Author: Irwin Arieff
Publication: Reuters
Date: November 1, 2001

UNITED NATIONS, Nov 1 () - The United Nations said on Thursday that a peacekeeping official did not reflect U.N. policy in comments accusing New Delhi and Islamabad of playing "political games" over the disputed region of Kashmir.

Statements by Major General Hermann Loidolt, head of the U.N. Military Observer Group in India and Pakistan (UNMOGIP), "did not reflect the views of the Secretary- General (Kofi Annan)," U.N. spokesman Manoel Almeida e Silva said.

Loidolt "has been reminded of the limits of his responsibilities," the spokesman said, explaining that policy statements by staff had to be cleared in advance with U.N. headquarters.

Loidolt, named to the UNMOGIP post earlier this year, made the comments on Monday.

"All of us are aware of the situation in Kashmir and the games both parties are playing with this tormented country," Loidolt said. "There's no easy solution...and war is absolutely no solution for the issue of Kashmir."

He also said Kashmir's fate would be an "issue for the U.S. to solve."

Foreign Ministry spokeswoman Nirupama Rao called Loidolt's comments "totally unwarranted and uncalled for" and said New Delhi would take up the matter with the United Nations.

The only way to resolve the issue of Kashmir, India's only Muslim-majority state, was through bilateral talks with Pakistan, Rao said, adding that India would accept no third-party intervention.

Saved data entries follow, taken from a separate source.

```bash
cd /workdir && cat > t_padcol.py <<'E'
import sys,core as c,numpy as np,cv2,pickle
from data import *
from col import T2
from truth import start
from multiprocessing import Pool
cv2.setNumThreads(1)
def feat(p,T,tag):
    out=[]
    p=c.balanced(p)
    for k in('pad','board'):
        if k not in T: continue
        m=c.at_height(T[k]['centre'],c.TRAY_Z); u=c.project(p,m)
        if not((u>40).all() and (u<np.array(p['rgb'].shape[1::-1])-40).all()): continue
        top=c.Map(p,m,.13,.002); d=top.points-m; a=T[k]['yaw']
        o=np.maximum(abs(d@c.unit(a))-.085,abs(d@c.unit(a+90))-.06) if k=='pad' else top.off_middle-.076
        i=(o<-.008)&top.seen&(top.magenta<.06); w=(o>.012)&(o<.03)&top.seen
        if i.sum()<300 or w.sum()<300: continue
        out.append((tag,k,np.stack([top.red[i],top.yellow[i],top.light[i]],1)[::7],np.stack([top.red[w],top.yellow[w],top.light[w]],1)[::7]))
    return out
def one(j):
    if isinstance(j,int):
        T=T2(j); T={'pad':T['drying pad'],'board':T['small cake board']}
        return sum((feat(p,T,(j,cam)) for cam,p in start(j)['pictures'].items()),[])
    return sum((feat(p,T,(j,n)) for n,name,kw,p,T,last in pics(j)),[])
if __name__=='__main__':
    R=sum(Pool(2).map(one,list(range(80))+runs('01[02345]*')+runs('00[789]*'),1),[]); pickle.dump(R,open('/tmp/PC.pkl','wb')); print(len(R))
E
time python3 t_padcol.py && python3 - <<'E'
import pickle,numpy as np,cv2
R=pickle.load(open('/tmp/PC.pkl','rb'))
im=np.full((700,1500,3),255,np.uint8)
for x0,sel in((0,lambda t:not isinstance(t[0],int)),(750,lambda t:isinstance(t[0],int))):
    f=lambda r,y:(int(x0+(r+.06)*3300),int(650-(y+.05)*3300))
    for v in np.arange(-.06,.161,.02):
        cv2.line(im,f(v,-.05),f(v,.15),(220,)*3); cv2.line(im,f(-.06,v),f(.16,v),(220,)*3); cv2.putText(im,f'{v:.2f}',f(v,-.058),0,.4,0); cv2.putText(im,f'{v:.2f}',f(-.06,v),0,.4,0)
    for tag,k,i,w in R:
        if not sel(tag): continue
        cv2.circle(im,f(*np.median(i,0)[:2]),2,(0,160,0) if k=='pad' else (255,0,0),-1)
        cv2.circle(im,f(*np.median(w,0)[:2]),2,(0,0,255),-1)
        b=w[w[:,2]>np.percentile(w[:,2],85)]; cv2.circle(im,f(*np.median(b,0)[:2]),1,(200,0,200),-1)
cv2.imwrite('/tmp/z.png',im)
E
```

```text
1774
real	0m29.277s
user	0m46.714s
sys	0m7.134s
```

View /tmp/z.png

New Delhi claims the whole of Kashmir and has been battling for nearly 12 years to put down a bloody revolt against its rule in Indian-controlled Kashmir.

Indian officials say more than 30,000 people have died in the conflict but separatists put the toll closer to 80,000.

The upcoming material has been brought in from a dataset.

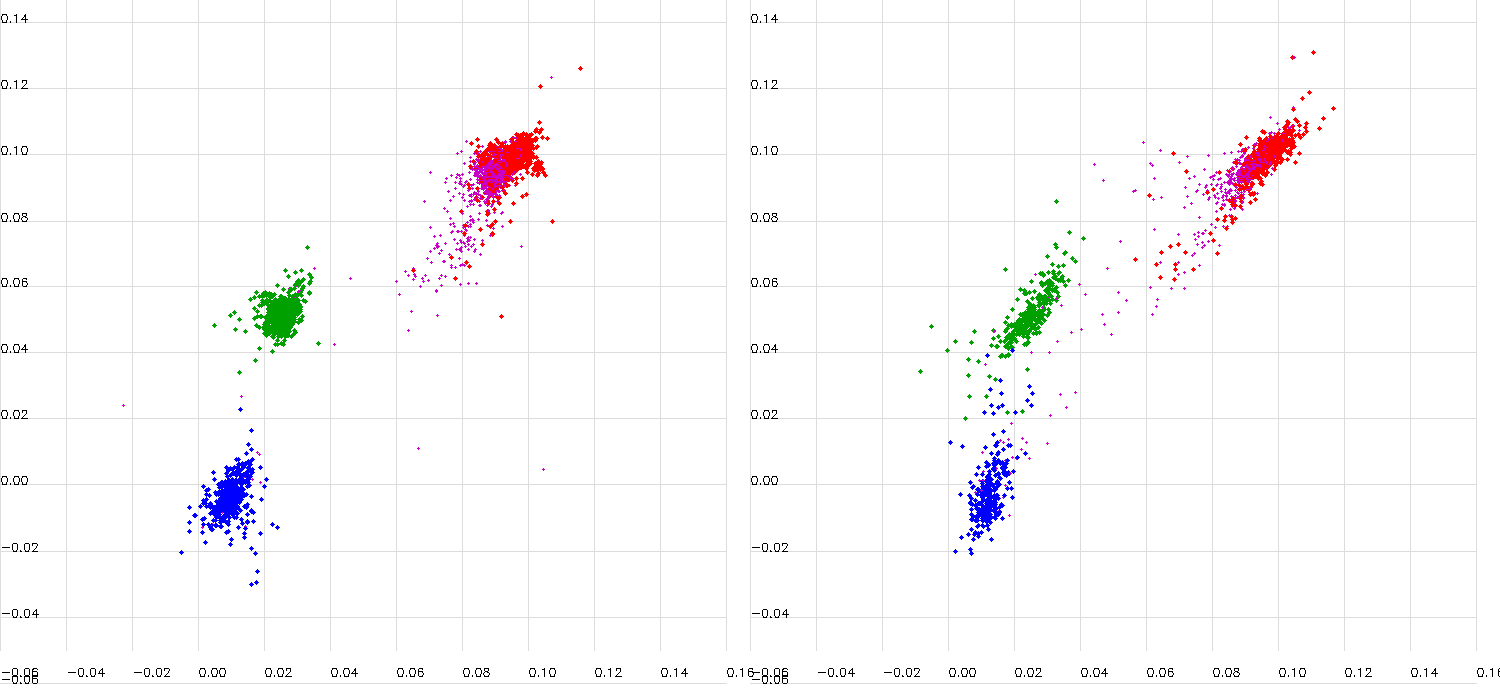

Pakistan, which denies direct involvement in the Kashmir rebellion, says it wants a U.N.-mandated plebiscite to determine the wishes of the Kashmiri people.

India and Pakistan both support the U.S.-led fight against Islamic militants in neighboring Afghanistan but tensions have been mounting between them over guerrilla violence in Kashmir.

UNMOGIP, one of the oldest U.N. missions, monitors a cease-fire line dividing Kashmir between India and Pakistan that was set up in 1949.